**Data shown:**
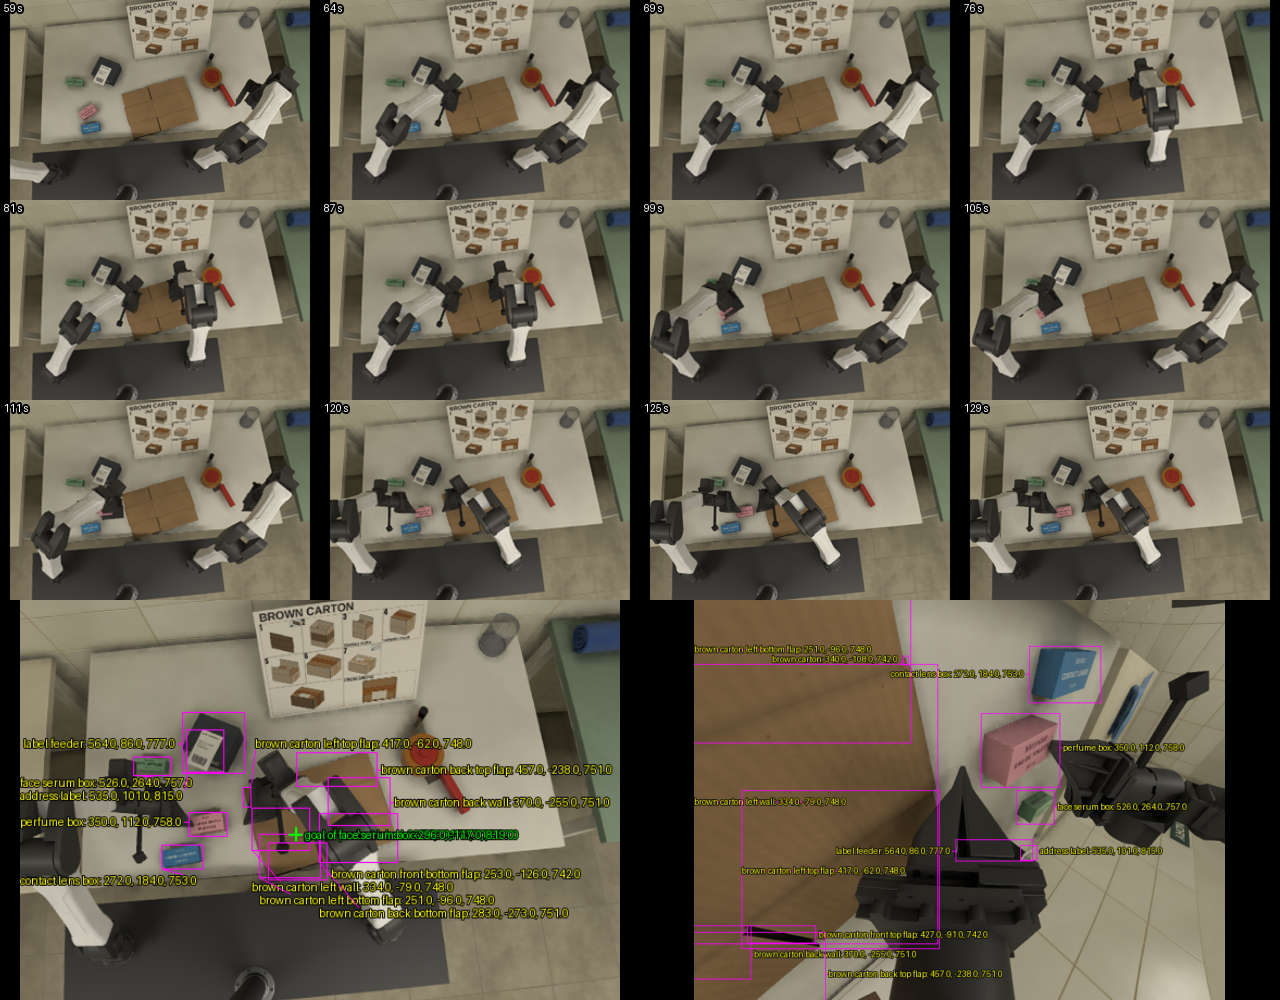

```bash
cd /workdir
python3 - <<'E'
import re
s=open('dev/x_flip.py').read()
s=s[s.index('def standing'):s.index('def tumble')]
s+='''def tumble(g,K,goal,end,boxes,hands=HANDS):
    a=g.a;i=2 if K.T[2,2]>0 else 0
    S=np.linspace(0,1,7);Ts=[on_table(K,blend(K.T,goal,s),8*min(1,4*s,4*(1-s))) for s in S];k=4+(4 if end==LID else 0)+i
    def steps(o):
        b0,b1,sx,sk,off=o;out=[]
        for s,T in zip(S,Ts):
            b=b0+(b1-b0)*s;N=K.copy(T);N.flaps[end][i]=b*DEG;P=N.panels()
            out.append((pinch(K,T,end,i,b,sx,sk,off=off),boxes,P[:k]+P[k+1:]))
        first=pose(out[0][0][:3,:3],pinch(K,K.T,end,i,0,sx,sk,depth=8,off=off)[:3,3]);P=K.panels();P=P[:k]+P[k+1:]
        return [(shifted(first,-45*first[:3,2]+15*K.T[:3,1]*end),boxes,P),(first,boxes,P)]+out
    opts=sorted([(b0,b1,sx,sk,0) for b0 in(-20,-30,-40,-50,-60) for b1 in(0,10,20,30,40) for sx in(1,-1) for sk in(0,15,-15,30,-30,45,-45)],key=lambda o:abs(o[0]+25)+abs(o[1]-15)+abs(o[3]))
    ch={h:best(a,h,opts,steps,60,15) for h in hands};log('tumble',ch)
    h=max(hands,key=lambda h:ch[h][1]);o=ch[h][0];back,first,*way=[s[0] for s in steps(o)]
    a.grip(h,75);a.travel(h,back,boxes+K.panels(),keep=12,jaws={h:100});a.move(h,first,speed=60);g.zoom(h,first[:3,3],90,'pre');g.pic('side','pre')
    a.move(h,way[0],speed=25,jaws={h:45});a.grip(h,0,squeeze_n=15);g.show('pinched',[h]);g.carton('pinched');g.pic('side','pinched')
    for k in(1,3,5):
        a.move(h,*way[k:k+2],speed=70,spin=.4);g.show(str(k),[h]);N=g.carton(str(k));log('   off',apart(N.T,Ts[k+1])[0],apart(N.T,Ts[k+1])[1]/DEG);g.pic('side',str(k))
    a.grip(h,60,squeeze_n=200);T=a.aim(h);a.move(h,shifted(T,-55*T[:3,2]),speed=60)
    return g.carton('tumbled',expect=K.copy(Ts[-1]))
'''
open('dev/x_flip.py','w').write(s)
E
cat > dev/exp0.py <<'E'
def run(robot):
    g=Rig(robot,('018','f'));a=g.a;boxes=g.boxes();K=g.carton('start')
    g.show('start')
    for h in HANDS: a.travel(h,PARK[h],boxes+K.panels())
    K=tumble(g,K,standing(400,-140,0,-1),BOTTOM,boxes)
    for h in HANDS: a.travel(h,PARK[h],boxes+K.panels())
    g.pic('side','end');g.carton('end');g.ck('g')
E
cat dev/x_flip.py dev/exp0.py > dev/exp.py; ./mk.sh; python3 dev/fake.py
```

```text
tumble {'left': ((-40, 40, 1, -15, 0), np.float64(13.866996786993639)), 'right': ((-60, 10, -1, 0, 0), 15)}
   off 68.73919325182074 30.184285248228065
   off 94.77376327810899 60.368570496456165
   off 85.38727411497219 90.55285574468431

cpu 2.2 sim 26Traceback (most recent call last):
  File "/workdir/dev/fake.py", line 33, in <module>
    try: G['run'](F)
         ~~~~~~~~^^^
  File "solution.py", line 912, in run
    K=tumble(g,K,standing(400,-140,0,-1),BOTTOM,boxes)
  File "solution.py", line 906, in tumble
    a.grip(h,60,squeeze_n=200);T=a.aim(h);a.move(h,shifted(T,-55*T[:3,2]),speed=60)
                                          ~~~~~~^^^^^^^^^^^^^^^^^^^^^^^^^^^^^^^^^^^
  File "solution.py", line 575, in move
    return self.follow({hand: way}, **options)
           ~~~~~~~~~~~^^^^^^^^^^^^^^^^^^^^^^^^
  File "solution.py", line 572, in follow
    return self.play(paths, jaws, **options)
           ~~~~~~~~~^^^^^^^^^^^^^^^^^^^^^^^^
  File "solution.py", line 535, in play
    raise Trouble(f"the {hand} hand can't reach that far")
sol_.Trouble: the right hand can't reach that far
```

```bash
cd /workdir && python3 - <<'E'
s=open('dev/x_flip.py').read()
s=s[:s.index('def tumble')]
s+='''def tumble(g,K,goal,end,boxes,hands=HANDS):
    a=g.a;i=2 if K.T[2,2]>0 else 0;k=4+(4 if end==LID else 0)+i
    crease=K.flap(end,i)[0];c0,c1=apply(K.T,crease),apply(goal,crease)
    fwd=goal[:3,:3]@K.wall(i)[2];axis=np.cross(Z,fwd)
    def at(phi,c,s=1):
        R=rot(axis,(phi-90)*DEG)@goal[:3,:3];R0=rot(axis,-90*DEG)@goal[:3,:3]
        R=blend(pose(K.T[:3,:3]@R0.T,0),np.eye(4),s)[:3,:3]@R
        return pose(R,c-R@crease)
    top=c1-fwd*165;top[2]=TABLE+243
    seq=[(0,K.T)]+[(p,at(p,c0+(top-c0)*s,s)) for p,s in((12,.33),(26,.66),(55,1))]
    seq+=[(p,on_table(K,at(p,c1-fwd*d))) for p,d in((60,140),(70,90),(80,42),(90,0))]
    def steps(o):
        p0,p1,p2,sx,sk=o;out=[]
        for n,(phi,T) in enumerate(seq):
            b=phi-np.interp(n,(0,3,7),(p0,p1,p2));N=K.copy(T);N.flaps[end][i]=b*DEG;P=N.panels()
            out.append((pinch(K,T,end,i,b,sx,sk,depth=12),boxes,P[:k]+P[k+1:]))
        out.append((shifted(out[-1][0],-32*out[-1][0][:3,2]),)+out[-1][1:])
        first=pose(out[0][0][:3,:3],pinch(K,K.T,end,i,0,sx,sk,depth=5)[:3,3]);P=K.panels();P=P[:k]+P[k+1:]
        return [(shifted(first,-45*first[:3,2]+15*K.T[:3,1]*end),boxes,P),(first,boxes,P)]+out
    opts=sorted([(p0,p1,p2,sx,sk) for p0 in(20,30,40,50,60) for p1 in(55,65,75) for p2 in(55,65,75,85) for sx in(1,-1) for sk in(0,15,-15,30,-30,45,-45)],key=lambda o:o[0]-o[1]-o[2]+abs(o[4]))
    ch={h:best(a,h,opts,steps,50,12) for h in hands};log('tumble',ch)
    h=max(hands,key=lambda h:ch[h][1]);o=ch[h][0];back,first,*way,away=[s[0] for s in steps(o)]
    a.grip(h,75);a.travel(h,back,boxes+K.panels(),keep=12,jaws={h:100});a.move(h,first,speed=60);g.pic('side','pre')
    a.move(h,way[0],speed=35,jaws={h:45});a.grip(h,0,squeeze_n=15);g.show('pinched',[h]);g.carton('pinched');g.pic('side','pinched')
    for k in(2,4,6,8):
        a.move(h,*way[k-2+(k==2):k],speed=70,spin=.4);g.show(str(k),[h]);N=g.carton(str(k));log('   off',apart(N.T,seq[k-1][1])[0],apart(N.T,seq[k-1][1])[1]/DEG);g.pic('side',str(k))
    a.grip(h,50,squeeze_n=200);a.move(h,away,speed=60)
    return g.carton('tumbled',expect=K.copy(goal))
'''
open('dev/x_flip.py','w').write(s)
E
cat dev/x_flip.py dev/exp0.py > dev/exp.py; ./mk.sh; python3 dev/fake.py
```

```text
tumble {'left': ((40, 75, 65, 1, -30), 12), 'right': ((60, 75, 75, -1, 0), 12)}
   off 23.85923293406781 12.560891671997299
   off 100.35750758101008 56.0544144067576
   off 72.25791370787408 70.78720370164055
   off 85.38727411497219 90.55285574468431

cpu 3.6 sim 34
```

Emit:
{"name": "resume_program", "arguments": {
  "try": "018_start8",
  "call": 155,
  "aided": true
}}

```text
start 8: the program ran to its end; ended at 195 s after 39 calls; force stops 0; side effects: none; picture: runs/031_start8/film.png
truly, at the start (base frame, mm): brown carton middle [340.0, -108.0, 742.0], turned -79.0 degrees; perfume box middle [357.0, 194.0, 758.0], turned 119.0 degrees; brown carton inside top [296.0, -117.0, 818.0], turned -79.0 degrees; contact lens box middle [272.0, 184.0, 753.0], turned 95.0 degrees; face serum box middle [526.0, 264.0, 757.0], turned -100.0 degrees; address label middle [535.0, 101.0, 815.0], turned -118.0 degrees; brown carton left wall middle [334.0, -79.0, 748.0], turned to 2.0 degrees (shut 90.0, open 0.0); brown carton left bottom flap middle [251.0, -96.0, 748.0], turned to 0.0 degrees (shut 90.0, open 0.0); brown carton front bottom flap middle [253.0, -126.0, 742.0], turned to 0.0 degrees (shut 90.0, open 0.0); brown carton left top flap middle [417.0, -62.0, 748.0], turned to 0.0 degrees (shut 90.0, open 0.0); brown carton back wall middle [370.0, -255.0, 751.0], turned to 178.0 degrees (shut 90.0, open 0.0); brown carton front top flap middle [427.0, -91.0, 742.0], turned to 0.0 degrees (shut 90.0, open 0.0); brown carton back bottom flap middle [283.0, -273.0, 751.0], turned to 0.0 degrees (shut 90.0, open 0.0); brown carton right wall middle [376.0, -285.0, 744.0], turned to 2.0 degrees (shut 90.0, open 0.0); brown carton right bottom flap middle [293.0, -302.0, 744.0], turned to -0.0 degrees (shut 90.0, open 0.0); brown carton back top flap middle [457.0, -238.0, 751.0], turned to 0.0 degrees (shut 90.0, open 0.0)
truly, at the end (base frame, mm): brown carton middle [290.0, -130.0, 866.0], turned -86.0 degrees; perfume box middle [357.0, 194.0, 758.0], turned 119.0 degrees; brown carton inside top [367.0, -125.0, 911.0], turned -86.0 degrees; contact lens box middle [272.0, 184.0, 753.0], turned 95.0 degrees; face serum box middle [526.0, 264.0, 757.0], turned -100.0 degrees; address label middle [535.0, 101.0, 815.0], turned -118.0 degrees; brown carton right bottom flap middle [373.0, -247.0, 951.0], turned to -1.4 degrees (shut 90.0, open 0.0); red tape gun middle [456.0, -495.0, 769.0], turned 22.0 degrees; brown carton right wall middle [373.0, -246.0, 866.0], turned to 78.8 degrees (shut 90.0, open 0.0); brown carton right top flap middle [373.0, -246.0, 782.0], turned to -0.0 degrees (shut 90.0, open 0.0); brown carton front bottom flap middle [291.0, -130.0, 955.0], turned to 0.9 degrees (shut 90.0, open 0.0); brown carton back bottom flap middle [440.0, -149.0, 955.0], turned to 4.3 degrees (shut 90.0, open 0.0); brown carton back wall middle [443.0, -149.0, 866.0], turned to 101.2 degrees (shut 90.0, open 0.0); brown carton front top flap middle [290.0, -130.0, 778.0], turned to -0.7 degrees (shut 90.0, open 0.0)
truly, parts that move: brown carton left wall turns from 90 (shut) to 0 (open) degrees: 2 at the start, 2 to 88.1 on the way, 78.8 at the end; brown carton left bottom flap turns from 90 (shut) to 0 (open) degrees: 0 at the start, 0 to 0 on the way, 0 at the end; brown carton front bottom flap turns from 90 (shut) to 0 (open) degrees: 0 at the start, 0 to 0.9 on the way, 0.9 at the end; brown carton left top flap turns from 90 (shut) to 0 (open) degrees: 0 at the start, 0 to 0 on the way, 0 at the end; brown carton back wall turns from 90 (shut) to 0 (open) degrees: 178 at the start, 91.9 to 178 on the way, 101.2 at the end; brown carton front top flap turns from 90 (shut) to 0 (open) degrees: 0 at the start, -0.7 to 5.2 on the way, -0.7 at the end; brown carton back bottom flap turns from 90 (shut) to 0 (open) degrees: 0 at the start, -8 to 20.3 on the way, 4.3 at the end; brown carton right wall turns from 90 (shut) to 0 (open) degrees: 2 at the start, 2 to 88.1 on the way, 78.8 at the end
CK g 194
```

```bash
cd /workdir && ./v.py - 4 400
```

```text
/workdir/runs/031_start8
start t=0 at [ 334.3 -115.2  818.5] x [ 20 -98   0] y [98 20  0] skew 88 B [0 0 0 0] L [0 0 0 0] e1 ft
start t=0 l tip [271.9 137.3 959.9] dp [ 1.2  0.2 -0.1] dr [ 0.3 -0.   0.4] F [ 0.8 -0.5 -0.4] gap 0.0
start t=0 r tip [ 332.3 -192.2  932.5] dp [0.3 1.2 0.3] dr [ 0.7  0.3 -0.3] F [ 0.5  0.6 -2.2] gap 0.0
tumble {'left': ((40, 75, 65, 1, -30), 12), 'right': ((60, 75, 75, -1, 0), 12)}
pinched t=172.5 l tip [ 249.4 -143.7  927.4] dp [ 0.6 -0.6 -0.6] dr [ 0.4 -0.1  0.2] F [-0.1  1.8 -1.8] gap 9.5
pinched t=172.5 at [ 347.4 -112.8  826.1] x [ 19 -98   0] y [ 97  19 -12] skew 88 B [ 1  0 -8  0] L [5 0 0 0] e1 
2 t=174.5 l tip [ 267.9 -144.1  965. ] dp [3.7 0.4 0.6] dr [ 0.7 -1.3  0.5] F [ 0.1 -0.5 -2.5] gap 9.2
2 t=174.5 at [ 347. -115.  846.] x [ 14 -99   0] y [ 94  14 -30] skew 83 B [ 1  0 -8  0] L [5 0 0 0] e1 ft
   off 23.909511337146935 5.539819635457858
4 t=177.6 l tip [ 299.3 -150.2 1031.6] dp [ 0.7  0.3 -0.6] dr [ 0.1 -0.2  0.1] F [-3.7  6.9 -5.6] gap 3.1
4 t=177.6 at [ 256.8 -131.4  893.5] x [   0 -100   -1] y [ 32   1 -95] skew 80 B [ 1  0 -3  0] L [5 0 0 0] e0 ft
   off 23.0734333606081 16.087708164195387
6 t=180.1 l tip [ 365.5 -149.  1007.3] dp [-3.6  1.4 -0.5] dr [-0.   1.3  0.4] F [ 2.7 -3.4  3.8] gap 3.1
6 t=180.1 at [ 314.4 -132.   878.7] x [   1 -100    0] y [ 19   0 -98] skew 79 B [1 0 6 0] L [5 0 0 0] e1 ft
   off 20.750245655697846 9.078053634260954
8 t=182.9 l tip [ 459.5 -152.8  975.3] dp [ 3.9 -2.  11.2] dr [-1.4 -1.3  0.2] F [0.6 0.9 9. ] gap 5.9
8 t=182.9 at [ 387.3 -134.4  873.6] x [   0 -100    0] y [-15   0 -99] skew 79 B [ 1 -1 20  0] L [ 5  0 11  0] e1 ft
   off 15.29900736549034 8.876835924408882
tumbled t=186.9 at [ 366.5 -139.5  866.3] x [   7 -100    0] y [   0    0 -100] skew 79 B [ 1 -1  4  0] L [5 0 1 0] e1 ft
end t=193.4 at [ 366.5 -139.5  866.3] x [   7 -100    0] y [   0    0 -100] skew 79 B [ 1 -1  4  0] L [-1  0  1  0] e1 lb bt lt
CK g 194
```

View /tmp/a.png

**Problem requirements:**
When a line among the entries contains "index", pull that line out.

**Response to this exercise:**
s=s[s.index('def standing'):s.index('def tumble')]
s=s[:s.index('def tumble')]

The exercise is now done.